Jon Phillips | Dec. 9, 2015
A great hardware keyboard telegraphs the Pixel C's intentions. Now Google just needs to make Android a productivity OS.

google pixel c typing 
Lacking any type of multi-window function, your stuck in a single app.  Credit: Adam Patrick Murray

Sure, Google Now On Tap is built directly into Marshmallow, and it’s a great tool for running contextual information searches in a wide variety of apps. I love it—but it’s not a game changer. Even worse, throughout testing I was continually annoyed by Chrome constantly defaulting to dumbed-down mobile views of my favorite websites. Even the Nexus 9, with its smaller screen, shows full desktop views of the exact same sites. The Pixel C is supposed to be a productivity tablet, yet it makes surfing the web a more tiresome, un-productive affair.

In sum total, the Pixel C cries out for a new Android software experience to complete its productivity story with a dazzling payoff. Indeed, if it launched with multi-window support, it would have earned a 4.5 verdict, or perhaps even a perfect score. This despite the fact that some of us at Greenbot and PCWorld feel it’s just a bit too heavy compared to Samsung’s 9.7-inch Galaxy Tab S2—which does do multi-window.

google pixel c running greenbot
Credit: Adam Patrick Murray

Am I being too harsh? I don’t think so. This is a Pixel, damn it.
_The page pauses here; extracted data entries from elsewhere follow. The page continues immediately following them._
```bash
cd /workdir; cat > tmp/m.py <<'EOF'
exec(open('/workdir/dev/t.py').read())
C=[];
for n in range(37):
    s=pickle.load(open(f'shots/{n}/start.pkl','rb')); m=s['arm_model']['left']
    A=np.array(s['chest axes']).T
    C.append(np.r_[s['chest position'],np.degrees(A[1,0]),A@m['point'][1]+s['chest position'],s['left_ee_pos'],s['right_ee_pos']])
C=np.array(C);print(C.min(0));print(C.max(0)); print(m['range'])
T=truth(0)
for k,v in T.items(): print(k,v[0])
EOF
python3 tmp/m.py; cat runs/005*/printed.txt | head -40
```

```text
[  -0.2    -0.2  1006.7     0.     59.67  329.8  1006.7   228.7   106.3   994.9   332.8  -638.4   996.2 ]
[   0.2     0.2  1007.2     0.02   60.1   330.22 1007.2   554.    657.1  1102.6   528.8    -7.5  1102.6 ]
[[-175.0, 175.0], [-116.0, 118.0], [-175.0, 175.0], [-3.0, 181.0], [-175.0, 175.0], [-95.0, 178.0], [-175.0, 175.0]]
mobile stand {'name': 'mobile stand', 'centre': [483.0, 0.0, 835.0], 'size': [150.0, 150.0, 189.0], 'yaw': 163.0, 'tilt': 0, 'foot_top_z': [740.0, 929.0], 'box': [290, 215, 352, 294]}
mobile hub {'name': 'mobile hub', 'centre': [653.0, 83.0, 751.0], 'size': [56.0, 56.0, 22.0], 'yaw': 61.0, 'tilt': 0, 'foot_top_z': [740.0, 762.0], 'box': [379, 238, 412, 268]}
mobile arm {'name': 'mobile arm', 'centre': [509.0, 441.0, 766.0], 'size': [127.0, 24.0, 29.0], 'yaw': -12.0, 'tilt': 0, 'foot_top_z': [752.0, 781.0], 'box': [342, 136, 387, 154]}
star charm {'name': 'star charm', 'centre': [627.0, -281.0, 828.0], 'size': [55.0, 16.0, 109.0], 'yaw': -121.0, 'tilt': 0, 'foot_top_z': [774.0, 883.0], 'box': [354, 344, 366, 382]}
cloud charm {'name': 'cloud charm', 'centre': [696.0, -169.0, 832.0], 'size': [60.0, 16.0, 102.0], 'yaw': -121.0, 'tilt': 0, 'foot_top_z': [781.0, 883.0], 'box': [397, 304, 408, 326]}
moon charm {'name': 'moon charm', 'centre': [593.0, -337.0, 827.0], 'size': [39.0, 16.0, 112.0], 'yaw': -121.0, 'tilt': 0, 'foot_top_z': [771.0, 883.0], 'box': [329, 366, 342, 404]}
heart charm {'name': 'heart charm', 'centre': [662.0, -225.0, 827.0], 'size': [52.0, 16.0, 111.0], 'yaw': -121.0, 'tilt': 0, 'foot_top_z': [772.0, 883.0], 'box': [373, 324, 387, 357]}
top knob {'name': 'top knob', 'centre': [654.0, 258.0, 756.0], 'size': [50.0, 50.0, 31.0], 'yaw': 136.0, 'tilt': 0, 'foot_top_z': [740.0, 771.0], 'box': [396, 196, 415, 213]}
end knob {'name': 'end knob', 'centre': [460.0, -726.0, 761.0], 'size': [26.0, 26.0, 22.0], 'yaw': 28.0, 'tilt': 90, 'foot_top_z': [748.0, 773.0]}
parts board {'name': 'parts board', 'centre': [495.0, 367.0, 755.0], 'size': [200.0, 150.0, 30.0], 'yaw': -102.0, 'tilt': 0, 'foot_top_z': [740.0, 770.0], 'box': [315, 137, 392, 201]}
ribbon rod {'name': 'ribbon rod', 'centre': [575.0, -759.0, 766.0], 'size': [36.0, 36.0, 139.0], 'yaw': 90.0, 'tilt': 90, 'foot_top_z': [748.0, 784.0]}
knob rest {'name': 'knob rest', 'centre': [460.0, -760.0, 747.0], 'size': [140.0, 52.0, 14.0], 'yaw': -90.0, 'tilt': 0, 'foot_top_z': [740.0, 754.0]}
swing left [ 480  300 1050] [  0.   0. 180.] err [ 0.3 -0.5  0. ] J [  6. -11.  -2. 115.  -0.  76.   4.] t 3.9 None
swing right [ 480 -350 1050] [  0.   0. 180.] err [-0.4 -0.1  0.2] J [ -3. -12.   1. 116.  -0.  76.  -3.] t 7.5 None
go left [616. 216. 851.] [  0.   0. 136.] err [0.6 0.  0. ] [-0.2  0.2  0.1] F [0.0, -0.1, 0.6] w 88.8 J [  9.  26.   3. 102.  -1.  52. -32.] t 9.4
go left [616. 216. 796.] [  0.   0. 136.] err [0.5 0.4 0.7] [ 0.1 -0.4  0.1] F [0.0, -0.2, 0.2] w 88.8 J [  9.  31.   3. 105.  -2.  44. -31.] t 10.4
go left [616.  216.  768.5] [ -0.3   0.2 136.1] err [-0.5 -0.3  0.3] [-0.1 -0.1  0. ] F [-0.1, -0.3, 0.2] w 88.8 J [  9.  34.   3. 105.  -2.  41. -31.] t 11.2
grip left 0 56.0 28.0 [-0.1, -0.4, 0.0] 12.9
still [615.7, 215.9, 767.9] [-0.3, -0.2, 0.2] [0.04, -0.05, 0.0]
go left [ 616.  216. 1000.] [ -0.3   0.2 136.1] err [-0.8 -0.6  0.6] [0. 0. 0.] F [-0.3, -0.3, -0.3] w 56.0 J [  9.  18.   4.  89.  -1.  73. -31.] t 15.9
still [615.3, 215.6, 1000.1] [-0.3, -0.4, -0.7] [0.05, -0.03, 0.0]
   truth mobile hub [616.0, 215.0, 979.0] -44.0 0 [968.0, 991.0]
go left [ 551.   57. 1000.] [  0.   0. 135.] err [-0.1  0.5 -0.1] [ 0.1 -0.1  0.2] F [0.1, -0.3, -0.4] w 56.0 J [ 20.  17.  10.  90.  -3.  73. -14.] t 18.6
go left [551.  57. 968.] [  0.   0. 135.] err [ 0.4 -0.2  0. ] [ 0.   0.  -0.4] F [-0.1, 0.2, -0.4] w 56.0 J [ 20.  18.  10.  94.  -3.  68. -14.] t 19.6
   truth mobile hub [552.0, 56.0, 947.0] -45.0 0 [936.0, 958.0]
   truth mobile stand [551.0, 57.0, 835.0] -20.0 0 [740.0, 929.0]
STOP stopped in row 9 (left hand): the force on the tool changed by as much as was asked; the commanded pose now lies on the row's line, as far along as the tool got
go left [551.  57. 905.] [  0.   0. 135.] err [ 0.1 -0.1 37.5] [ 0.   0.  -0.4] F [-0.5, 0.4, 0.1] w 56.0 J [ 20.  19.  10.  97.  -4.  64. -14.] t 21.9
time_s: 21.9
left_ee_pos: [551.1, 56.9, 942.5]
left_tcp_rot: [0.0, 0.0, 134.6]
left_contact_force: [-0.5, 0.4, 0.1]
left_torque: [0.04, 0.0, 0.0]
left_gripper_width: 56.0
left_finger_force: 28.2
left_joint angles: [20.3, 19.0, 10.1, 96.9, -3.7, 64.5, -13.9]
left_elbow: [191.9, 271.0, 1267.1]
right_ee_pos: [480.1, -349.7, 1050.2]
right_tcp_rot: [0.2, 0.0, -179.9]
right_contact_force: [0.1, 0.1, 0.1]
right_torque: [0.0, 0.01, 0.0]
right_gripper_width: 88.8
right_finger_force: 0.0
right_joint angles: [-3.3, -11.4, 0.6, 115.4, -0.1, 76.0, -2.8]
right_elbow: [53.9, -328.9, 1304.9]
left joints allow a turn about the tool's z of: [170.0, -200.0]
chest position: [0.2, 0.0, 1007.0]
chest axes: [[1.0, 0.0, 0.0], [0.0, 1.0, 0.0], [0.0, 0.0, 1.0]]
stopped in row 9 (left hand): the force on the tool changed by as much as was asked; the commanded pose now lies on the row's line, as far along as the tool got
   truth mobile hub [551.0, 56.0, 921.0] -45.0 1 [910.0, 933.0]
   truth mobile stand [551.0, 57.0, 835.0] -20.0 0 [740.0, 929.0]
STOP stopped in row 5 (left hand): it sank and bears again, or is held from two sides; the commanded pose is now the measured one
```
Google has complete control over the manufacturing and user experience, and as the company states in its reviewer’s guide, “We create Pixel products when we see an opportunity to rethink an experience inhouse and design a new type of technology that will support and inspire the partner ecosystem.” It’s a lofty goal, but in this case, it seems the Android and Docs teams weren’t invited to the rethinking party.

But make no mistake: The hardware itself is superb. If you want a pure Android tablet, this is the one you buy. And because it’s pure Android, it will be one of the first tablets to run Google’s version of multi-window when that feature finally exits development and is pushed live to the world.